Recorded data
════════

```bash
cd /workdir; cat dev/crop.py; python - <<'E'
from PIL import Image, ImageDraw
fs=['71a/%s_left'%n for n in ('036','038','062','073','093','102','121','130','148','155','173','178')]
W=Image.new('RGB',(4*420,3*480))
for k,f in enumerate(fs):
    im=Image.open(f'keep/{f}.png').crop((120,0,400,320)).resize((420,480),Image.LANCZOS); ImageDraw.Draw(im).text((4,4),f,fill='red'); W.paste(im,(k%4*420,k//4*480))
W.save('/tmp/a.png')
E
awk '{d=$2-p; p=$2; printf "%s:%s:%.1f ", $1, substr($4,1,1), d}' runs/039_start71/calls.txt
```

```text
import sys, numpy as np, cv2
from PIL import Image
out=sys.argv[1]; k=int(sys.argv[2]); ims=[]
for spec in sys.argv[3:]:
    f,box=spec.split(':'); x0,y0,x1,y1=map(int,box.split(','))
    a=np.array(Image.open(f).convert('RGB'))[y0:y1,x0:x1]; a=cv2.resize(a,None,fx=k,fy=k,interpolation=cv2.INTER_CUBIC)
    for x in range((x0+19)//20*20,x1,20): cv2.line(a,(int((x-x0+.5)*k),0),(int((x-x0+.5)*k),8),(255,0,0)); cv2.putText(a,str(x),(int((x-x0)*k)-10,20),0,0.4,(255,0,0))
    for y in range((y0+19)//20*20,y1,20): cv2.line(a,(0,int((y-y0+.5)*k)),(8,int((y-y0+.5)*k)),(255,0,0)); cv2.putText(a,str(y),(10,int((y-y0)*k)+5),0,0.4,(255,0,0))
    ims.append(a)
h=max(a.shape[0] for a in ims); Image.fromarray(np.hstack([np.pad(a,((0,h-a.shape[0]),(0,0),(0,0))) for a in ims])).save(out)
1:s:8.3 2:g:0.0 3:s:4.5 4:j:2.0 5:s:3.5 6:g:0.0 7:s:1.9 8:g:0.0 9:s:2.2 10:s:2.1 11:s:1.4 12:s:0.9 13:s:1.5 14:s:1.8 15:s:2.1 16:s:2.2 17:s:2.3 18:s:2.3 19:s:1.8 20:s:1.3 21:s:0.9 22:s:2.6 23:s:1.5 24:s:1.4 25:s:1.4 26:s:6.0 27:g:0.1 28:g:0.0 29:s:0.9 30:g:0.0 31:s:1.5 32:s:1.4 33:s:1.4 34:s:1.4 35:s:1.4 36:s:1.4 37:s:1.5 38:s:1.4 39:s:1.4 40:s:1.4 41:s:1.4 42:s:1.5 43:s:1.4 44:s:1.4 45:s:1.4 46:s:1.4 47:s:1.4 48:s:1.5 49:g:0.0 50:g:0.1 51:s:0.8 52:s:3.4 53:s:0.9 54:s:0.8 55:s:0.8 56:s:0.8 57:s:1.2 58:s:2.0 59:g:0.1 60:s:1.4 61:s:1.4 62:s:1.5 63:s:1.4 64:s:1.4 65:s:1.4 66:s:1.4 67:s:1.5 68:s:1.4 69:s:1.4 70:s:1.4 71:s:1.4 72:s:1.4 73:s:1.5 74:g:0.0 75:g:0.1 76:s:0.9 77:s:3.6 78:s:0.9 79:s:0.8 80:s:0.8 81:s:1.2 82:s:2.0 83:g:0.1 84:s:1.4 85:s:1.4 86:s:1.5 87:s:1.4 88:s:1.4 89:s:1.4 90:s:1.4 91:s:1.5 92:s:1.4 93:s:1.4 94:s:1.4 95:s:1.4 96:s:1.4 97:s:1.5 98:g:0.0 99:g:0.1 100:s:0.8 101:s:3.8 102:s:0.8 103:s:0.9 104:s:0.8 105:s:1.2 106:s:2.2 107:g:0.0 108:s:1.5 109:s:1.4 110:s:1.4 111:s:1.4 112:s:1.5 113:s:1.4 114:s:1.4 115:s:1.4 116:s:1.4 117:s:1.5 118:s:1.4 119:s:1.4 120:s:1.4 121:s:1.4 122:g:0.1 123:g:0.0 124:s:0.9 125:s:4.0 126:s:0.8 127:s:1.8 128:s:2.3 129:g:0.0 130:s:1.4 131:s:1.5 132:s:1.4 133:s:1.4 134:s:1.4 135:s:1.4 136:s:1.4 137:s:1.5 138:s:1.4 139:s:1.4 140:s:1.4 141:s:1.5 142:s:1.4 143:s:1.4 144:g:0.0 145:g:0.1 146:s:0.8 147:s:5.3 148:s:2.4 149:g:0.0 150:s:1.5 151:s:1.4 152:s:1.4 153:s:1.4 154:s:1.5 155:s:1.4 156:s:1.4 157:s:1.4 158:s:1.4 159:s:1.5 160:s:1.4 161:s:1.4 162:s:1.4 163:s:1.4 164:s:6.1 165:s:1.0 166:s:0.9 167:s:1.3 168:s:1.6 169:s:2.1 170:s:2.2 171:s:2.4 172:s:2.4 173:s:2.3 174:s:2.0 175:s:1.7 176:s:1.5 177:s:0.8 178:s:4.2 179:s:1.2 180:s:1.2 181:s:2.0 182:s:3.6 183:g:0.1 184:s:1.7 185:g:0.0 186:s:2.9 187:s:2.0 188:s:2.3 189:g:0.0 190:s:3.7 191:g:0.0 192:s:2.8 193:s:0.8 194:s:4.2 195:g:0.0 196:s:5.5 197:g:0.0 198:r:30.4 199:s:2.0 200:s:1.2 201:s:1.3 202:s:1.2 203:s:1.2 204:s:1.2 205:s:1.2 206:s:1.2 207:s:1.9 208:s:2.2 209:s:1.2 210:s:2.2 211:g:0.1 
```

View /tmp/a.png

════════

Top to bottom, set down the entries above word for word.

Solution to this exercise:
```bash
cd /workdir; cat dev/crop.py; python - <<'E'
from PIL import Image, ImageDraw
fs=['71a/%s_left'%n for n in ('036','038','062','073','093','102','121','130','148','155','173','178')]
W=Image.new('RGB',(4*420,3*480))
for k,f in enumerate(fs):
    im=Image.open(f'keep/{f}.png').crop((120,0,400,320)).resize((420,480),Image.LANCZOS); ImageDraw.Draw(im).text((4,4),f,fill='red'); W.paste(im,(k%4*420,k//4*480))
W.save('/tmp/a.png')
E
awk '{d=$2-p; p=$2; printf "%s:%s:%.1f ", $1, substr($4,1,1), d}' runs/039_start71/calls.txt
```

```text
import sys, numpy as np, cv2
from PIL import Image
out=sys.argv[1]; k=int(sys.argv[2]); ims=[]
for spec in sys.argv[3:]:
    f,box=spec.split(':'); x0,y0,x1,y1=map(int,box.split(','))
    a=np.array(Image.open(f).convert('RGB'))[y0:y1,x0:x1]; a=cv2.resize(a,None,fx=k,fy=k,interpolation=cv2.INTER_CUBIC)
    for x in range((x0+19)//20*20,x1,20): cv2.line(a,(int((x-x0+.5)*k),0),(int((x-x0+.5)*k),8),(255,0,0)); cv2.putText(a,str(x),(int((x-x0)*k)-10,20),0,0.4,(255,0,0))
    for y in range((y0+19)//20*20,y1,20): cv2.line(a,(0,int((y-y0+.5)*k)),(8,int((y-y0+.5)*k)),(255,0,0)); cv2.putText(a,str(y),(10,int((y-y0)*k)+5),0,0.4,(255,0,0))
    ims.append(a)
h=max(a.shape[0] for a in ims); Image.fromarray(np.hstack([np.pad(a,((0,h-a.shape[0]),(0,0),(0,0))) for a in ims])).save(out)
1:s:8.3 2:g:0.0 3:s:4.5 4:j:2.0 5:s:3.5 6:g:0.0 7:s:1.9 8:g:0.0 9:s:2.2 10:s:2.1 11:s:1.4 12:s:0.9 13:s:1.5 14:s:1.8 15:s:2.1 16:s:2.2 17:s:2.3 18:s:2.3 19:s:1.8 20:s:1.3 21:s:0.9 22:s:2.6 23:s:1.5 24:s:1.4 25:s:1.4 26:s:6.0 27:g:0.1 28:g:0.0 29:s:0.9 30:g:0.0 31:s:1.5 32:s:1.4 33:s:1.4 34:s:1.4 35:s:1.4 36:s:1.4 37:s:1.5 38:s:1.4 39:s:1.4 40:s:1.4 41:s:1.4 42:s:1.5 43:s:1.4 44:s:1.4 45:s:1.4 46:s:1.4 47:s:1.4 48:s:1.5 49:g:0.0 50:g:0.1 51:s:0.8 52:s:3.4 53:s:0.9 54:s:0.8 55:s:0.8 56:s:0.8 57:s:1.2 58:s:2.0 59:g:0.1 60:s:1.4 61:s:1.4 62:s:1.5 63:s:1.4 64:s:1.4 65:s:1.4 66:s:1.4 67:s:1.5 68:s:1.4 69:s:1.4 70:s:1.4 71:s:1.4 72:s:1.4 73:s:1.5 74:g:0.0 75:g:0.1 76:s:0.9 77:s:3.6 78:s:0.9 79:s:0.8 80:s:0.8 81:s:1.2 82:s:2.0 83:g:0.1 84:s:1.4 85:s:1.4 86:s:1.5 87:s:1.4 88:s:1.4 89:s:1.4 90:s:1.4 91:s:1.5 92:s:1.4 93:s:1.4 94:s:1.4 95:s:1.4 96:s:1.4 97:s:1.5 98:g:0.0 99:g:0.1 100:s:0.8 101:s:3.8 102:s:0.8 103:s:0.9 104:s:0.8 105:s:1.2 106:s:2.2 107:g:0.0 108:s:1.5 109:s:1.4 110:s:1.4 111:s:1.4 112:s:1.5 113:s:1.4 114:s:1.4 115:s:1.4 116:s:1.4 117:s:1.5 118:s:1.4 119:s:1.4 120:s:1.4 121:s:1.4 122:g:0.1 123:g:0.0 124:s:0.9 125:s:4.0 126:s:0.8 127:s:1.8 128:s:2.3 129:g:0.0 130:s:1.4 131:s:1.5 132:s:1.4 133:s:1.4 134:s:1.4 135:s:1.4 136:s:1.4 137:s:1.5 138:s:1.4 139:s:1.4 140:s:1.4 141:s:1.5 142:s:1.4 143:s:1.4 144:g:0.0 145:g:0.1 146:s:0.8 147:s:5.3 148:s:2.4 149:g:0.0 150:s:1.5 151:s:1.4 152:s:1.4 153:s:1.4 154:s:1.5 155:s:1.4 156:s:1.4 157:s:1.4 158:s:1.4 159:s:1.5 160:s:1.4 161:s:1.4 162:s:1.4 163:s:1.4 164:s:6.1 165:s:1.0 166:s:0.9 167:s:1.3 168:s:1.6 169:s:2.1 170:s:2.2 171:s:2.4 172:s:2.4 173:s:2.3 174:s:2.0 175:s:1.7 176:s:1.5 177:s:0.8 178:s:4.2 179:s:1.2 180:s:1.2 181:s:2.0 182:s:3.6 183:g:0.1 184:s:1.7 185:g:0.0 186:s:2.9 187:s:2.0 188:s:2.3 189:g:0.0 190:s:3.7 191:g:0.0 192:s:2.8 193:s:0.8 194:s:4.2 195:g:0.0 196:s:5.5 197:g:0.0 198:r:30.4 199:s:2.0 200:s:1.2 201:s:1.3 202:s:1.2 203:s:1.2 204:s:1.2 205:s:1.2 206:s:1.2 207:s:1.9 208:s:2.2 209:s:1.2 210:s:2.2 211:g:0.1 
```

View /tmp/a.png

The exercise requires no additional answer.